4. Verzuimd om te handelen met de nodige zorgvuldigheid
Tot slot moet kunnen aangetoond worden dat de bestuurder vanaf het ogenblik dat er geen redelijk perspectief meer was niet gehandeld heeft zoals een normaal voorzichtig en zorgvuldig bestuurder in dezelfde omstandigheden zou hebben gehandeld.
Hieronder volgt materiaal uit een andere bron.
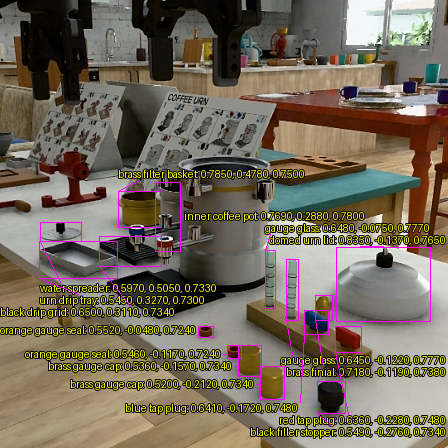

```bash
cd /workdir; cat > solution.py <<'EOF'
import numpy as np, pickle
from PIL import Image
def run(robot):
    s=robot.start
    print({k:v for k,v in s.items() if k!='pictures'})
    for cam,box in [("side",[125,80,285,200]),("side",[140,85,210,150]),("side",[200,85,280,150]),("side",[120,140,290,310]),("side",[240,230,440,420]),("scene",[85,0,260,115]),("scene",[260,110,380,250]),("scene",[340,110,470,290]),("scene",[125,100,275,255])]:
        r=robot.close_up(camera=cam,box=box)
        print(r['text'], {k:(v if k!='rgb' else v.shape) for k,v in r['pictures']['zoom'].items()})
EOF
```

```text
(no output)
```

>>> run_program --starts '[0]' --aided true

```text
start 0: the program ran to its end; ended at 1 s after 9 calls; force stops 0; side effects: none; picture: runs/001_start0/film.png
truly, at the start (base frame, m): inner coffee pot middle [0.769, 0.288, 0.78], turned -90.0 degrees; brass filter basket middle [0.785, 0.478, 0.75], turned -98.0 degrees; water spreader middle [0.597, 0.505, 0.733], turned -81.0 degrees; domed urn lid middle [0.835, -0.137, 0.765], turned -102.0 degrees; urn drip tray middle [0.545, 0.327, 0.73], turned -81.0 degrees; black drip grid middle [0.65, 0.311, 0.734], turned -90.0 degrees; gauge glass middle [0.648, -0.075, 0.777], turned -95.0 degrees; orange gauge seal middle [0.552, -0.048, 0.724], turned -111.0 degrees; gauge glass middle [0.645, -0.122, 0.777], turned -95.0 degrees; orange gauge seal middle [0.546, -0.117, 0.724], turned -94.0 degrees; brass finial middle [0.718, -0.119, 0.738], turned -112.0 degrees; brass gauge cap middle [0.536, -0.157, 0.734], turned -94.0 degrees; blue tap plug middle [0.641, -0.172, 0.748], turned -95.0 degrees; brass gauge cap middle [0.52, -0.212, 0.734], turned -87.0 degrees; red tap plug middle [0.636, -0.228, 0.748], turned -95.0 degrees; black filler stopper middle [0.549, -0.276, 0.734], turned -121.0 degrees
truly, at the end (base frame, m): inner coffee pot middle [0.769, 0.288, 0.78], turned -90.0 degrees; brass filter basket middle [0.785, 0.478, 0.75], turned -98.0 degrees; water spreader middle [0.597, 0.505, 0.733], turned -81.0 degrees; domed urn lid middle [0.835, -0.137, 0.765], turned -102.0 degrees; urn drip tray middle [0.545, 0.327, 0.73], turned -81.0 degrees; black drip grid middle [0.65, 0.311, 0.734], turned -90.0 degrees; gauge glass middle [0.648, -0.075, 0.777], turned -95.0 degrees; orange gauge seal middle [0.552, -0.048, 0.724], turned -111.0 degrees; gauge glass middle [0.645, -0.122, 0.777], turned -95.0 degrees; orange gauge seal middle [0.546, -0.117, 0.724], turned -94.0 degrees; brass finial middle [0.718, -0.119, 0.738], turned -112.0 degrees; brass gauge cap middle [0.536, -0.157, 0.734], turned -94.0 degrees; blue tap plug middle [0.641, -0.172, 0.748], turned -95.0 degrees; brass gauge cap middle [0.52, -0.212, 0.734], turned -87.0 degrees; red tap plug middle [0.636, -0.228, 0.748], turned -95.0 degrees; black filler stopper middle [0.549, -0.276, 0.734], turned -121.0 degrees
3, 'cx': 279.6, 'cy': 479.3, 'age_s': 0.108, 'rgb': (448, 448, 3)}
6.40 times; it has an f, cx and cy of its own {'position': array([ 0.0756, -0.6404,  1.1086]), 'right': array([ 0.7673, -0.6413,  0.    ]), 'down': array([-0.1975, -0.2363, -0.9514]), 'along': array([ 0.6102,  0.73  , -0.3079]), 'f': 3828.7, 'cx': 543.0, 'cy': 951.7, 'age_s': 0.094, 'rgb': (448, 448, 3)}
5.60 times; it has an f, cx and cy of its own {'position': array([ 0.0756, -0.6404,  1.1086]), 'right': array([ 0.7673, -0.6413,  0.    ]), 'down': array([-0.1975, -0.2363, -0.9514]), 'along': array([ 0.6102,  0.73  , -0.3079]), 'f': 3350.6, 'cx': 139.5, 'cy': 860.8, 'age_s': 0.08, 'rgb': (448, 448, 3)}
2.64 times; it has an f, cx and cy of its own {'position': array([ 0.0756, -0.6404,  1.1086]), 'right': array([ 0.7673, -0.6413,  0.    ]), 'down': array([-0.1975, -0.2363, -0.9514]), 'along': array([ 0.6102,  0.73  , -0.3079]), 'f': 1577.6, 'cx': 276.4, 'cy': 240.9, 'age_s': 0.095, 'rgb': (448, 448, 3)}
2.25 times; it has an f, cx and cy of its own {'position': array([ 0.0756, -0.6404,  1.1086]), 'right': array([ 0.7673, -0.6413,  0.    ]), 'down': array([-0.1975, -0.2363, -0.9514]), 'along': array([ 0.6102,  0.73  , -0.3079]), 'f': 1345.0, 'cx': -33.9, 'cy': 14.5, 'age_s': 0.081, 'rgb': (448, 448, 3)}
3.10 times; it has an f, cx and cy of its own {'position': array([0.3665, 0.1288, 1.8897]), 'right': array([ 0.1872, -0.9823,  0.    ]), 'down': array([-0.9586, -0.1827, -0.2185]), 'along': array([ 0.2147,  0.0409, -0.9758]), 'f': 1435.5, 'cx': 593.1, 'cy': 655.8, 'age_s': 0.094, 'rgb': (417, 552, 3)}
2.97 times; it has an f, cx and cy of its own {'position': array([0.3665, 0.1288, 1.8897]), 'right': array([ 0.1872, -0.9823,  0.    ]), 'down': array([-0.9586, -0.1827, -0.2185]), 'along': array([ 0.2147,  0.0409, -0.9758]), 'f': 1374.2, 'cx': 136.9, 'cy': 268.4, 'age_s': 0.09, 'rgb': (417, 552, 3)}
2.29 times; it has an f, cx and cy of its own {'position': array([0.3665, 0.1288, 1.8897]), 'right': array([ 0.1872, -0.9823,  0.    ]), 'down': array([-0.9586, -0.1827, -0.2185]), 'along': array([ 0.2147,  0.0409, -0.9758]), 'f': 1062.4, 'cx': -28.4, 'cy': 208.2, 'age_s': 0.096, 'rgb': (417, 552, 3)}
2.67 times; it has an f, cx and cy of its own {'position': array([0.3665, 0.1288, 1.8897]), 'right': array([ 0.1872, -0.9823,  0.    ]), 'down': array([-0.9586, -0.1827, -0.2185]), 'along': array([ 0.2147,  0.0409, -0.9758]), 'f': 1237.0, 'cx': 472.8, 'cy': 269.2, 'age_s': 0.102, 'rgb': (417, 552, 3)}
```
Hier wordt gerefereerd naar wat een normaal zorgvuldig bestuurder in dezelfde omstandigheden zou gedaan hebben. Men moet m.a.w. diligent handelen. In het licht van de financiële moeilijkheden waarmee de onderneming te kampen heeft, dient de bestuurder de nodige maatregelen te treffen om het tij te doen keren. Hij kan er bijvoorbeeld voor opteren om de boeken neer te leggen of een WCO-procedure aan te vragen. In elk geval wordt verwacht dat maatregelen genomen worden om het vertrouwen van de schuldeisers niet verder te beschamen. Het is pas wanneer geen diligente maatregelen genomen worden, en dit terwijl de bestuurder wist of behoorde te weten dat het schip definitief is lekgeslagen, dat er sprake kan zijn van enige aansprakelijkheid.
5. Besluit
Bestuurders zullen voortaan extra waakzaam moeten zijn in het licht van een mogelijk faillissement. Indien zij nalaten om de juiste maatregelen te treffen bij een nakend faillissement, komen zij in het vizier van de curator. Het zal bij uitstek de curator zijn die de mogelijkheid zal hebben om de bestuurders aansprakelijk te stellen. Wanneer deze aansprakelijkheid wordt weerhouden, zullen de bestuurders kunnen veroordeeld worden tot het geheel of een deel van de schulden van de gefailleerde onderneming.
Opvallend is tenslotte dat de curator geen causaal verband zal moeten aantonen tussen de fout en de schade. Enkel de fout en het bestaan van een netto-passief dient te worden aangetoond. Fout en schade volstaan om bestuurders voortaan aansprakelijk te stellen. De duimschroeven worden m.a.w. nog wat harder aangespannen. Deze nieuwe wettelijke bepaling zal ongetwijfeld een belangrijk instrument vormen voor een curator die de aansprakelijkheid van de bestuurders wenst in vraag te stellen.